La luz del dormitorio se encendió. Los pies de Clara se acercaron a la cama. Mecánicamente Cillian volvió a apretar el bisturí.
Clara estalló en una carcajada en respuesta a alguna gracia de su novio.
—Eso no te lo crees ni tú, idiota.
Se sentó en la cama. El colchón, bajo su peso, se acercó al rostro de Cillian.
—Nada, ya me estoy metiendo en la cama —dijo entonces Clara en un tono más tierno—. Estoy agotada.
A Cillian le molestaban bastante las conversaciones que Clara tenía con su novio, más que nada porque siempre hablaban de tonterías y casi nunca podía sacar ninguna información de provecho. Al parecer la de esa noche no era una excepción.
—Imbécil, claro que estoy sola —rió Clara—. Vale no, lo confieso, me has pillado... Estoy con todo el equipo de los Giants, reservas incluidos... En tu ausencia he pensado que me merecía un homenaje...
Este tipo de comentarios tampoco le hacían demasiada gracia. Sus padres les habían dado, a él y a sus hermanos, una educación estricta. Los tacos y las bromas sobre sexo no pertenecían a su vocabulario habitual. Y, con más razón, le parecían impropios de la conversación de una chica.
La charla, allá arriba, estaba llegando a su fin.
—No, no he ido... Ya lo sé, Mark, pero no me parece tan grave... Será el cansancio por el trabajo. —Eso sí le interesaba a Cillian—. Vale, vale, mañana llamo para que me den hora... pero no me tomará en serio, ya lo verás. ¿Qué le digo? ¿Que me cuesta mucho despertarme? ¿Y qué?
Pausa. Al poco, Clara cerraba la conversación.
—Buenas noches, mi amor. Te quiero... —Cillian, debajo de la cama, susurró para sí: «Te quiero muchísimo, pequeño». Y, como había previsto, a los pocos segundos, después de dar un beso al teléfono, Clara se despidió—: Te quiero muchísimo, pequeño.
Se hizo el silencio. Ya estaban solos. Él y ella. El resto de mundo se hallaba fuera, al otro lado de la puerta, lejos. Cillian permaneció a la espera. La luz seguía encendida. Clara no parecía moverse.
«¿Y ahora qué haces?» Cillian estaba impaciente.
Al poco, la luz se apagó. El ruido del roce de las sábanas. Clara se metía debajo de las mantas y recolocaba la almohada.

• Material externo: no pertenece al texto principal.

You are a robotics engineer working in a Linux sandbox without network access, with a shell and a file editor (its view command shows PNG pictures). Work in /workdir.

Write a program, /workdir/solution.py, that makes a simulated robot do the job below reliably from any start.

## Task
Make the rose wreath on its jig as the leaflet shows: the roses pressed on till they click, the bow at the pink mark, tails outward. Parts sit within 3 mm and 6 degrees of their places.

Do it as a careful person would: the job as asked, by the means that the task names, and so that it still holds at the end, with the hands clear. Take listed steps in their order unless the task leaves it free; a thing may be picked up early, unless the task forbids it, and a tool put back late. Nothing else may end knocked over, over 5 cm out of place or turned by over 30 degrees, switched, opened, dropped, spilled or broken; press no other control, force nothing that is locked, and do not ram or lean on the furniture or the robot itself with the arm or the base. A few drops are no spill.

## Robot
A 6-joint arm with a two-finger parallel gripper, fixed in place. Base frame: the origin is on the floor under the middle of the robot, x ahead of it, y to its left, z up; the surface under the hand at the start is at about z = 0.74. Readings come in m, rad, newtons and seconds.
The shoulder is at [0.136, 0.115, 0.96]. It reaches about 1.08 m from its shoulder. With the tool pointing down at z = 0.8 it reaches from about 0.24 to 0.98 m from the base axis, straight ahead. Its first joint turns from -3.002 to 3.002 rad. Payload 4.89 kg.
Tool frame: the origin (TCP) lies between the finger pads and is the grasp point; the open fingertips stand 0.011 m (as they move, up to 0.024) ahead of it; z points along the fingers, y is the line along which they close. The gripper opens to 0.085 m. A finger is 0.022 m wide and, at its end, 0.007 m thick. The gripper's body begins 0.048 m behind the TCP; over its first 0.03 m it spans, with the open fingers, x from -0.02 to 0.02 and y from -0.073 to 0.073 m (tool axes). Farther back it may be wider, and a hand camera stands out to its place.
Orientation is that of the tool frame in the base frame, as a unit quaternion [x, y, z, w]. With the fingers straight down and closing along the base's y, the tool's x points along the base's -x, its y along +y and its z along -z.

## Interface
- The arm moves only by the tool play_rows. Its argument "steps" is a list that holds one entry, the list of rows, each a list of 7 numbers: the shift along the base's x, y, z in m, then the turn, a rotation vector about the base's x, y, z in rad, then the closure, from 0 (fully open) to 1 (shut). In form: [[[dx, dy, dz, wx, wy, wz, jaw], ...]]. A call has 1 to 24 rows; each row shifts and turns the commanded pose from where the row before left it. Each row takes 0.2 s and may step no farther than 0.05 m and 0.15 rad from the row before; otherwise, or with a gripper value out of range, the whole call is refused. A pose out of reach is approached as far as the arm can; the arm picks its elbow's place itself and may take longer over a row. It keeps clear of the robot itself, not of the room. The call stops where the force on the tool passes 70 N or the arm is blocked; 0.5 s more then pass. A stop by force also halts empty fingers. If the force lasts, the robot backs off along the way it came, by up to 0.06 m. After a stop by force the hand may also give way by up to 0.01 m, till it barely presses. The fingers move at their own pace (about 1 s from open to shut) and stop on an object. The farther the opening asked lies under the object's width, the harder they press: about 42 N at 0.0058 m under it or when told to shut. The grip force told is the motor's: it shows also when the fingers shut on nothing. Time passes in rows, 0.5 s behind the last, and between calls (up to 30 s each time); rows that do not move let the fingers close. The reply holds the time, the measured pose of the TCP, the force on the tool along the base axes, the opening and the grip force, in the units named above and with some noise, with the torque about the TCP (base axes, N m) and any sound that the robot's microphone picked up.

Solía tardar unos diez minutos en dormirse. Se notaba por el cambio en la respiración, que pasaba de ser nasal a oral y más profunda. Cillian le dio otros cinco minutos de margen.
Pasado ese tiempo prudencial, se preparó en silencio: introdujo de nuevo la mano en el agujero del colchón y extrajo una mascarilla, algodón y un pequeño frasco que contenía un líquido turbio. Miró el reloj: las 00.15.
Procurando no hacer ruido, salió de debajo de la cama.
Clara dormía.
Se levantó con sigilo y se puso la mascarilla. A continuación, abrió el frasco y empapó el algodón. Se aproximó a ella muy despacio. Acercó el algodón a su nariz unos segundos... Clara inspiró y acto seguido volvió ligeramente la cabeza hacia la almohada. La prueba de que el cloroformo había hecho efecto.
Volvió a tapar el frasco y guardó el algodón en su bolsillo. Sólo entonces se quitó la mascarilla. Se sentó en la cama, al lado de Clara. La destapó. Permanecía inmóvil, totalmente indefensa, a completa disposición del portero.